Arca AA, Mouloua M, Hancock PA. Ergonomics 2023; ePub(ePub): ePub.

Copyright

(Copyright © 2023, Informa - Taylor and Francis Group)

DOI

10.1080/00140139.2023.2221417

PMID

37267092

Abstract

The present study examined the impact of individual differences, attention, and memory deficits on distracted driving. Drivers with ADHD are more susceptible to distraction which results in more frequent collisions, violations, and license suspensions. Consequently, the present investigation had thirty-six participants complete preliminary questionnaires, memory tasks, workload indices, and four, 4-minute simulated driving scenarios to evaluate such impact.
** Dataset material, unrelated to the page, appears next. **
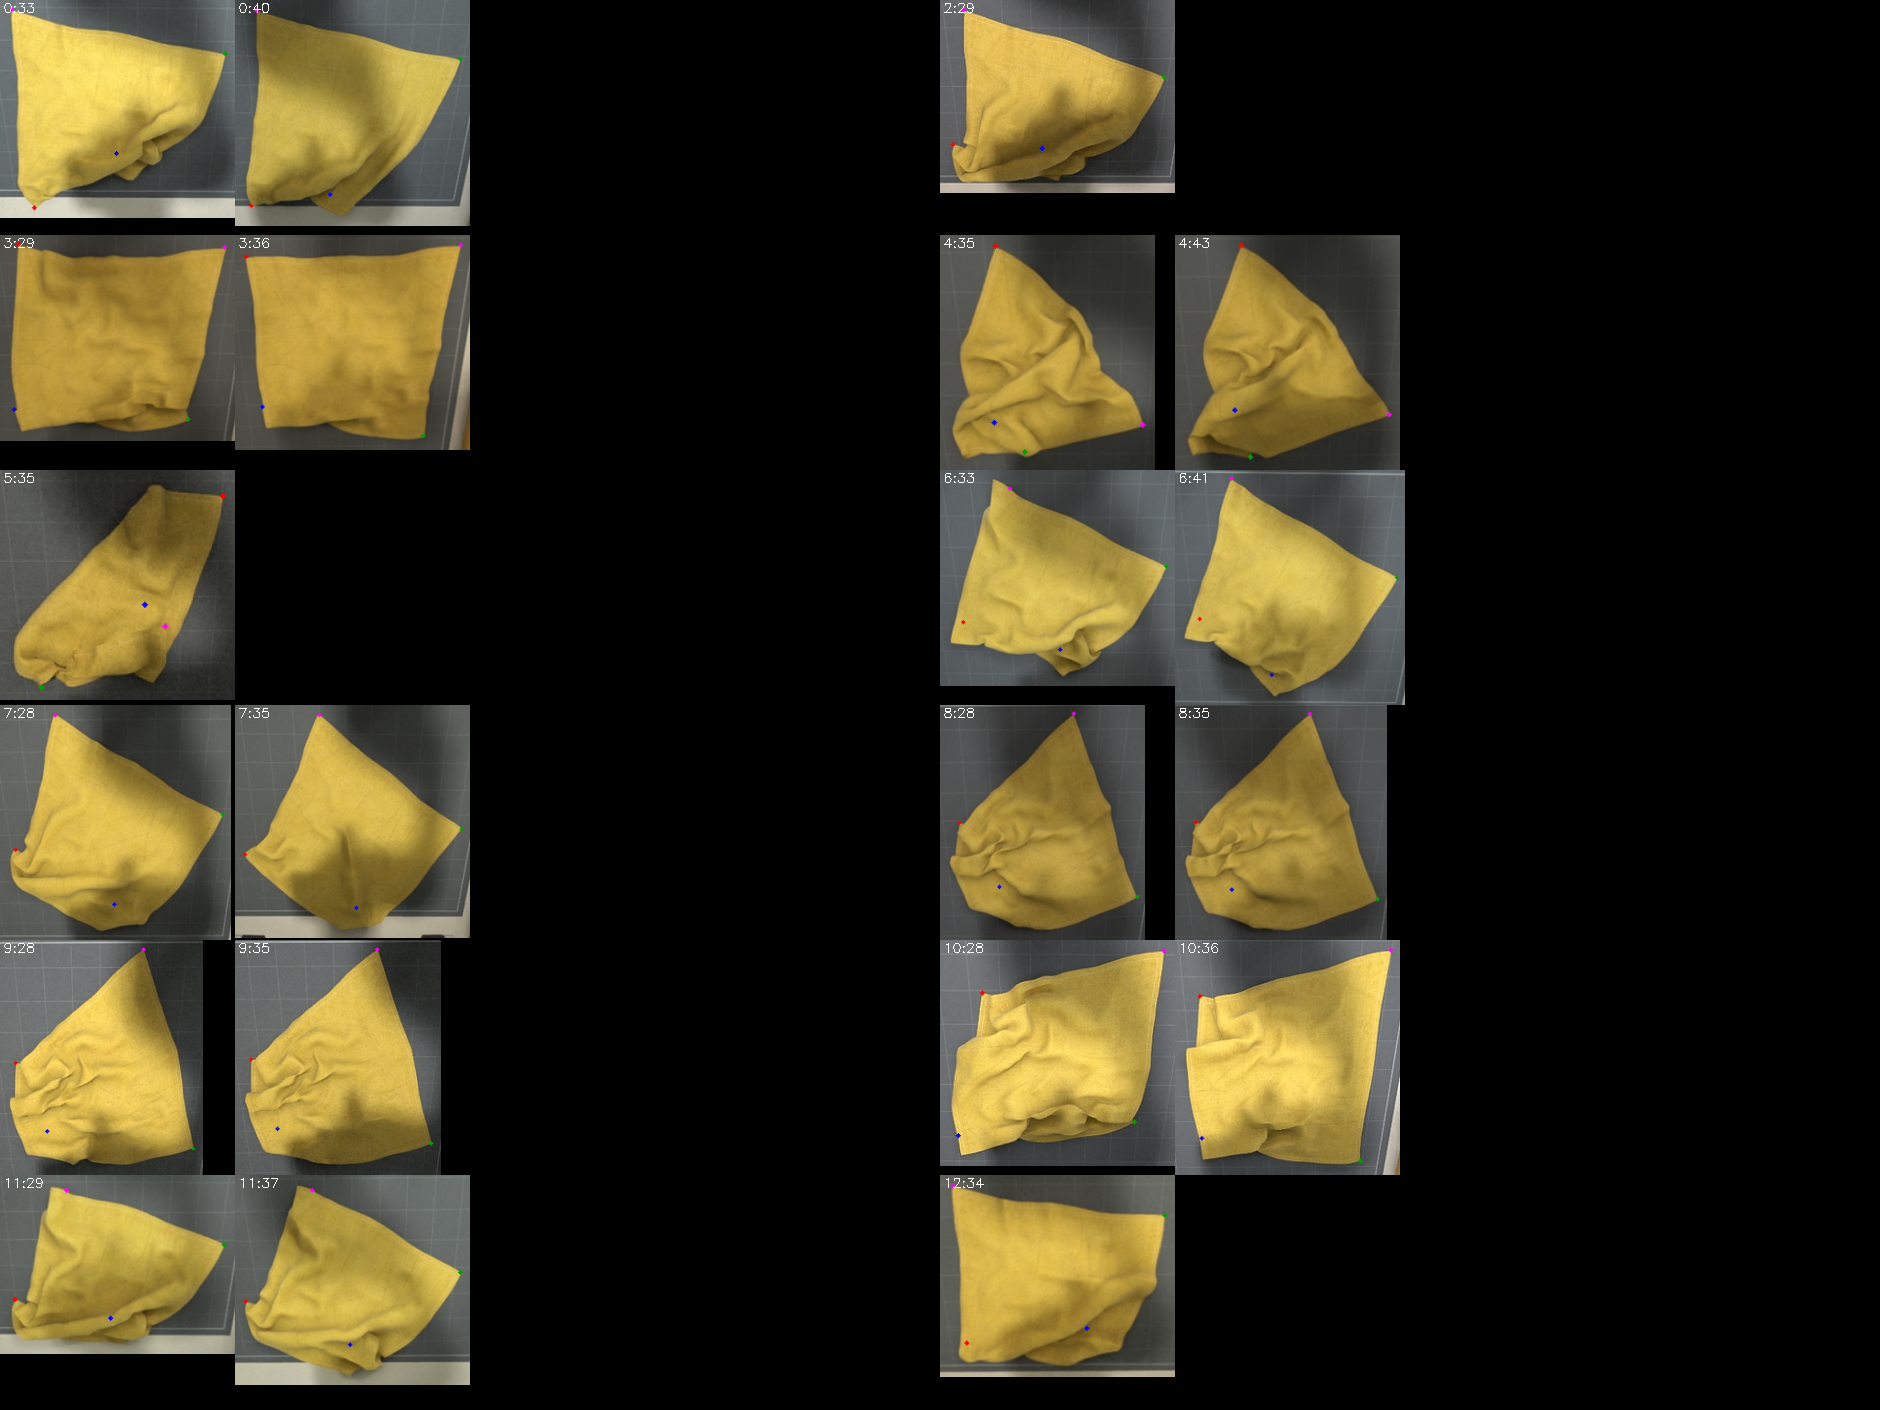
It was hypothesized ADHD diagnosis, type of cellular distraction, and traffic density would each differentially and substantively impact driving performance.

RESULTS indicated traffic density and distraction type significantly affected the objective driving facets measured, as well as subjective and secondary task performance. ADHD diagnosis directly impacted secondary task performance.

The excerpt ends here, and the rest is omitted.